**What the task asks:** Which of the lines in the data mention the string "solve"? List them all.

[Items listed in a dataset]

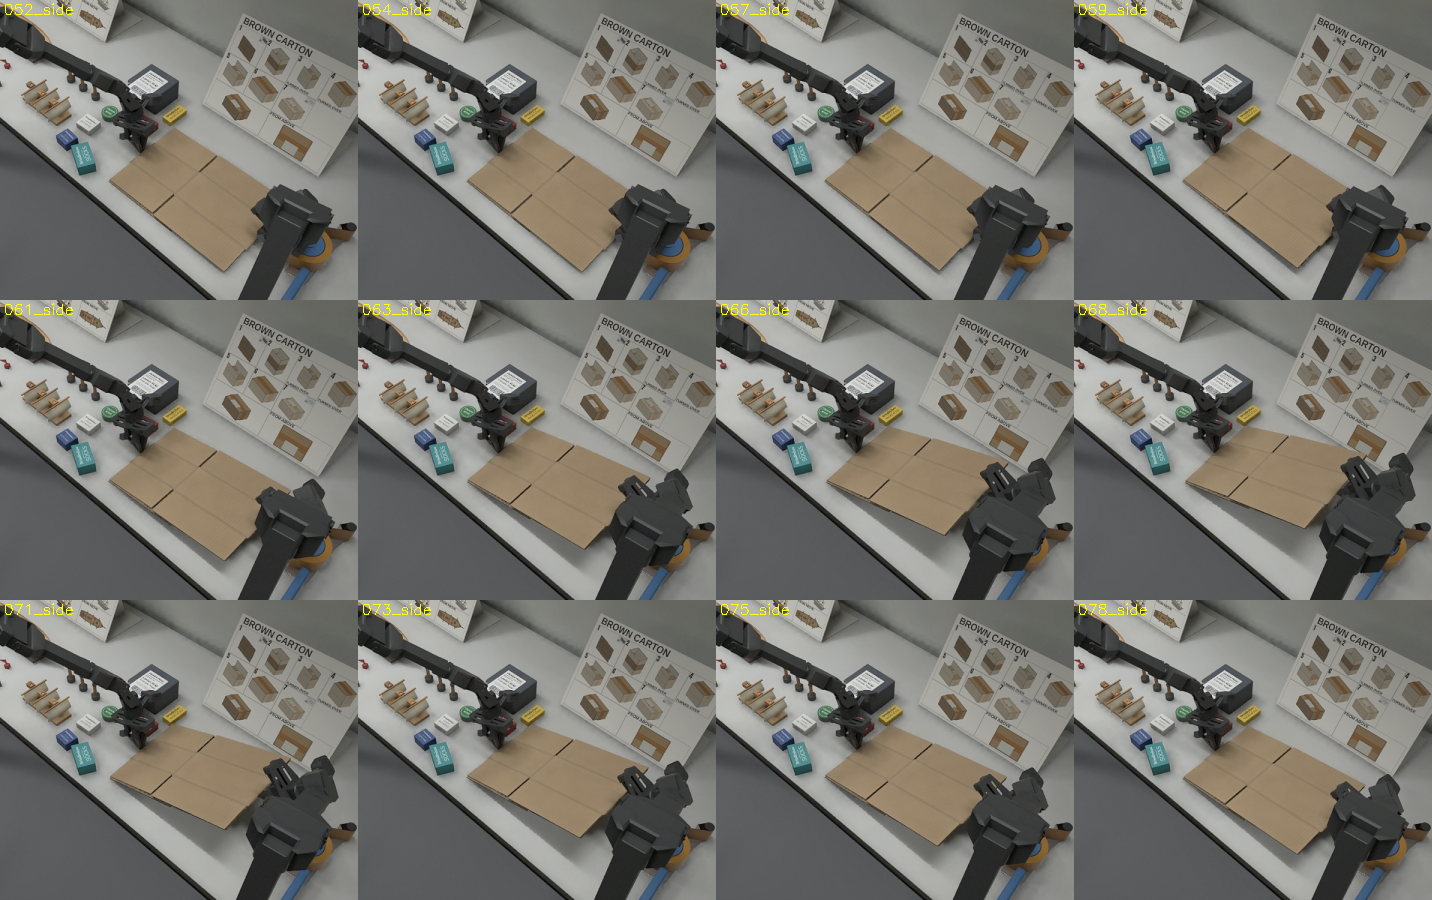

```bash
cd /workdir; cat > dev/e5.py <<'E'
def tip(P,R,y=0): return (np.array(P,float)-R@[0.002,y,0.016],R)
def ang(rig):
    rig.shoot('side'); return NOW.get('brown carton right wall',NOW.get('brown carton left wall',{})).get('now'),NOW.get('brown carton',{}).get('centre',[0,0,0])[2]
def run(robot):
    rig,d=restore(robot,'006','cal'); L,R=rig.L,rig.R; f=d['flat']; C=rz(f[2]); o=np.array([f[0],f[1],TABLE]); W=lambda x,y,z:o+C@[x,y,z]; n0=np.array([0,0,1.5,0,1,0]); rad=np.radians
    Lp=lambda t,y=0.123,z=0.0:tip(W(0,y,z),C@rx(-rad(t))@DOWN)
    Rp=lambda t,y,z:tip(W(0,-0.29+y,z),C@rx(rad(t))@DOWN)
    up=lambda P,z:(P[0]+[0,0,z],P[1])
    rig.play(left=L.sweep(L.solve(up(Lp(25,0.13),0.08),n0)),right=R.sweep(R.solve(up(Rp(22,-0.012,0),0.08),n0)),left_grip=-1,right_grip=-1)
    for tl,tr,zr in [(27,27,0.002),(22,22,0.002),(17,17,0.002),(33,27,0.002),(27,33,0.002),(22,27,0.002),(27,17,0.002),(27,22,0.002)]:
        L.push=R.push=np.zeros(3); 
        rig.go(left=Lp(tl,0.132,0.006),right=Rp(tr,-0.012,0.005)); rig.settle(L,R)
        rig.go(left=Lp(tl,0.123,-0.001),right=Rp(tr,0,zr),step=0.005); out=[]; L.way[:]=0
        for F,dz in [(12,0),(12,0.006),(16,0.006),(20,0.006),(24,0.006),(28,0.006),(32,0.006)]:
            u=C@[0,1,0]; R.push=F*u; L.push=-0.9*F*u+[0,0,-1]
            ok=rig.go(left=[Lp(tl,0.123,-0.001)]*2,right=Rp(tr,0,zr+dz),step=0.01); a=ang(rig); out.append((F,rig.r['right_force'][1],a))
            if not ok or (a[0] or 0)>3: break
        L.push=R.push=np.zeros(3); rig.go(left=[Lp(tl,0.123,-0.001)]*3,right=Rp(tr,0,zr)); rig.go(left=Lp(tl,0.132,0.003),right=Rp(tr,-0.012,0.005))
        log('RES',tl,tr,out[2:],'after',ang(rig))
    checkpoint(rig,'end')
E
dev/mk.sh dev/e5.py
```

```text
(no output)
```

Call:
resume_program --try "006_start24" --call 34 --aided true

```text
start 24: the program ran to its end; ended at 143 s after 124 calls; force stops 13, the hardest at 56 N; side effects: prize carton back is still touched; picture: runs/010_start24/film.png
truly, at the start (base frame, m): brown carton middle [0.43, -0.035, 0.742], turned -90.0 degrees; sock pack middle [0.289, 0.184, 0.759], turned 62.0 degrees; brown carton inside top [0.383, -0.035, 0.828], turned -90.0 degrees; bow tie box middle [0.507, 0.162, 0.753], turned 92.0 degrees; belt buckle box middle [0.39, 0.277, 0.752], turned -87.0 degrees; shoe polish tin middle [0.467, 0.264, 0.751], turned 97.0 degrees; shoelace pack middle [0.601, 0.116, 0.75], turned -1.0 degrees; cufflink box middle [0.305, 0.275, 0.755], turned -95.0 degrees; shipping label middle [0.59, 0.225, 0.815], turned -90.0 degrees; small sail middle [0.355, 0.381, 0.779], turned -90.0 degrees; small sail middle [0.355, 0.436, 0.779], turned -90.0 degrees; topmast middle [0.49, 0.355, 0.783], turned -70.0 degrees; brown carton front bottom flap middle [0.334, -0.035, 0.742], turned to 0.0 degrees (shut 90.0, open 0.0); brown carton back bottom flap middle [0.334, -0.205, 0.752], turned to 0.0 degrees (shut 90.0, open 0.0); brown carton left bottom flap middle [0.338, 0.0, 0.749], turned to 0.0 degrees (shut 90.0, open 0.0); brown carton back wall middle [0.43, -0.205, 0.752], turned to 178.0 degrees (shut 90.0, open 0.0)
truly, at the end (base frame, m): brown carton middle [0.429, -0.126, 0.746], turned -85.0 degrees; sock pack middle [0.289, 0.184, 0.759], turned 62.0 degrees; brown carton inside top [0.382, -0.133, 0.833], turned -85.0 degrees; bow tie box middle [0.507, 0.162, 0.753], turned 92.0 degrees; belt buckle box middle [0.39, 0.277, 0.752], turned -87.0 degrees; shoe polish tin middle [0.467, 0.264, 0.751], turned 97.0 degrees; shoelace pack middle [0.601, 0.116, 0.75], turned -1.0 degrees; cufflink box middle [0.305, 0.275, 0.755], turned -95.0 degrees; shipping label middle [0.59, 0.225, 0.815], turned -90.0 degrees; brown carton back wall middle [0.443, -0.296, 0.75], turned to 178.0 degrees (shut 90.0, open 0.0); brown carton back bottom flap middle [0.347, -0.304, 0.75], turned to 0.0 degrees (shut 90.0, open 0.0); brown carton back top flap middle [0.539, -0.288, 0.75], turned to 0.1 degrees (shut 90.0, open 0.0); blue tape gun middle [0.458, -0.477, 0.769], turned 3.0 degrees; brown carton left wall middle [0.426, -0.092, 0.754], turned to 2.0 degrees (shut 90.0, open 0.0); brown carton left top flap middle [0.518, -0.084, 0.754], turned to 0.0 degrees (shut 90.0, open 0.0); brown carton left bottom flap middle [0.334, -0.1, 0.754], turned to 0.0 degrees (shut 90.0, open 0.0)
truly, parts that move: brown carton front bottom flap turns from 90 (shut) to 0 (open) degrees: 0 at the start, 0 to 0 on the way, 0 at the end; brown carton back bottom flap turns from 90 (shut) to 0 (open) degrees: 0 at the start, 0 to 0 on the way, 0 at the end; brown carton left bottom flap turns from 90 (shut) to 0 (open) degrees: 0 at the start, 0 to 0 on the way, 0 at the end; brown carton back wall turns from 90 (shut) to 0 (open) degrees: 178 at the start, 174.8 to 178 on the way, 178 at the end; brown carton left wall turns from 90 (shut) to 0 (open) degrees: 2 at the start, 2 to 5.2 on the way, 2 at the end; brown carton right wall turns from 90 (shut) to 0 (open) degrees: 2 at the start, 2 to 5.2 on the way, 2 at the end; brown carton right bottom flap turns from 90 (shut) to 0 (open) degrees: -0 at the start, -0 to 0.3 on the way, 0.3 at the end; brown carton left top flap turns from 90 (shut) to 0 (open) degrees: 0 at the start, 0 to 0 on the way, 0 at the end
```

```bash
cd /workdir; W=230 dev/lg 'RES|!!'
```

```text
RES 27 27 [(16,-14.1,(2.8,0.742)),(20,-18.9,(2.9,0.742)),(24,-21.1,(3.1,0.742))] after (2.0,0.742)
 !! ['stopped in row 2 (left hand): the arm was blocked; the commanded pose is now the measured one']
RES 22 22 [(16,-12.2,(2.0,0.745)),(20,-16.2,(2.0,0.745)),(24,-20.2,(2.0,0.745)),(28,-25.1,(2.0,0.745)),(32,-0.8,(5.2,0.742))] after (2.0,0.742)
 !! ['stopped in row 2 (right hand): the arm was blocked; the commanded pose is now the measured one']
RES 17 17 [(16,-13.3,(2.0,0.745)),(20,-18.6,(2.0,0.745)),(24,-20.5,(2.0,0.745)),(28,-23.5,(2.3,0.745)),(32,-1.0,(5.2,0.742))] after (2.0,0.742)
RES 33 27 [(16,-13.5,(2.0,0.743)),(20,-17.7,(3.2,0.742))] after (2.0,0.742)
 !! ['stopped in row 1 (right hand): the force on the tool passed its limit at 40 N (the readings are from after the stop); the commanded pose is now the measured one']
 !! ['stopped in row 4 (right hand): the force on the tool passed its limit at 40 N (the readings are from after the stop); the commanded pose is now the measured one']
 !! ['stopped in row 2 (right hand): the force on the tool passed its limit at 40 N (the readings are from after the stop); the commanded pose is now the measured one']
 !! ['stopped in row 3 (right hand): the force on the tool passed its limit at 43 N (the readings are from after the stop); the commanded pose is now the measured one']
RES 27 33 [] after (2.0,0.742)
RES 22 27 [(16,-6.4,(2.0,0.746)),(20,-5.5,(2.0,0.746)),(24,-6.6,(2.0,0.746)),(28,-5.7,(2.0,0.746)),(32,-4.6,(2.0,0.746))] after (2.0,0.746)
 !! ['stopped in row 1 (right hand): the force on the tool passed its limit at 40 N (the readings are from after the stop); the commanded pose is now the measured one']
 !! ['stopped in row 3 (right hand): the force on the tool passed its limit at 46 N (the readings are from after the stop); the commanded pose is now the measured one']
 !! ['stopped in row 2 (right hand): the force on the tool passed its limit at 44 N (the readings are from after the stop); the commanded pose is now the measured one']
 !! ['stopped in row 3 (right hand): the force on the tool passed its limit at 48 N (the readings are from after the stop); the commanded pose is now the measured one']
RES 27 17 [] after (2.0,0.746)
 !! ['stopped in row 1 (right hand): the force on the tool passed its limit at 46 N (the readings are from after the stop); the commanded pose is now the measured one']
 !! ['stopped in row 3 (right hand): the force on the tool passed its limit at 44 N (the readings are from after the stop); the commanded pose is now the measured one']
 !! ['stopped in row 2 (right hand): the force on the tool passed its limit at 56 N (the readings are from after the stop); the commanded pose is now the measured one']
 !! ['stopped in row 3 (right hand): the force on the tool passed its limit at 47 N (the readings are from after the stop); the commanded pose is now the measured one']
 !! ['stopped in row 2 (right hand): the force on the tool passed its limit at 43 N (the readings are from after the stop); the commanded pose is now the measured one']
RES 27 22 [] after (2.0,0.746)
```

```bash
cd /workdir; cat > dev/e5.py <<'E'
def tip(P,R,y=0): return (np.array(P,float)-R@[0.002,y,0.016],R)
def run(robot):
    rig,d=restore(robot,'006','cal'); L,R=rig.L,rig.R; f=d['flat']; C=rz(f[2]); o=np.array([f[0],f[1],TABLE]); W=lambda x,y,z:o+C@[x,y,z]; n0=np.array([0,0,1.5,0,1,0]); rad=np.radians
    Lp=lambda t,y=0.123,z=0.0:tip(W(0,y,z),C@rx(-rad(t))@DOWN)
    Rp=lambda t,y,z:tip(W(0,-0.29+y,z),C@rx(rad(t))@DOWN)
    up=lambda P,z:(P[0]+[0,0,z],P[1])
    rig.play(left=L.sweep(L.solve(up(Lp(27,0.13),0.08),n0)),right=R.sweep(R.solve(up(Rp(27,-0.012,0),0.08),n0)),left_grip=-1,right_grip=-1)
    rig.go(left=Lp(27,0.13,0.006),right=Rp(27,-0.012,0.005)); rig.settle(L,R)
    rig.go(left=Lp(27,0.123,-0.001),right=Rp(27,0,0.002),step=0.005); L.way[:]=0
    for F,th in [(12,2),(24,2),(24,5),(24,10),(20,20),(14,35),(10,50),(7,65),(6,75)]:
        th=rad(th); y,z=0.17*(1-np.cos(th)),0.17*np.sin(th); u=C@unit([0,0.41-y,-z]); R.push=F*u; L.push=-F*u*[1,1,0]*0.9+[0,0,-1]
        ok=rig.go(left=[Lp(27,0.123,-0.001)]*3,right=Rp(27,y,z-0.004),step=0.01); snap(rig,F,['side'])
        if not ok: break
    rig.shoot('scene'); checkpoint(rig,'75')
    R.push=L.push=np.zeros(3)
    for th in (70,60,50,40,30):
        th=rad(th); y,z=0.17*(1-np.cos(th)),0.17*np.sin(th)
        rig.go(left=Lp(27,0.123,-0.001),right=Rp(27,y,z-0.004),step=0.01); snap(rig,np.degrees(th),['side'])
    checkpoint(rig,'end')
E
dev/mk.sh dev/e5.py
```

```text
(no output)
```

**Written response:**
    rig.play(left=L.sweep(L.solve(up(Lp(25,0.13),0.08),n0)),right=R.sweep(R.solve(up(Rp(22,-0.012,0),0.08),n0)),left_grip=-1,right_grip=-1)
    rig.play(left=L.sweep(L.solve(up(Lp(27,0.13),0.08),n0)),right=R.sweep(R.solve(up(Rp(27,-0.012,0),0.08),n0)),left_grip=-1,right_grip=-1)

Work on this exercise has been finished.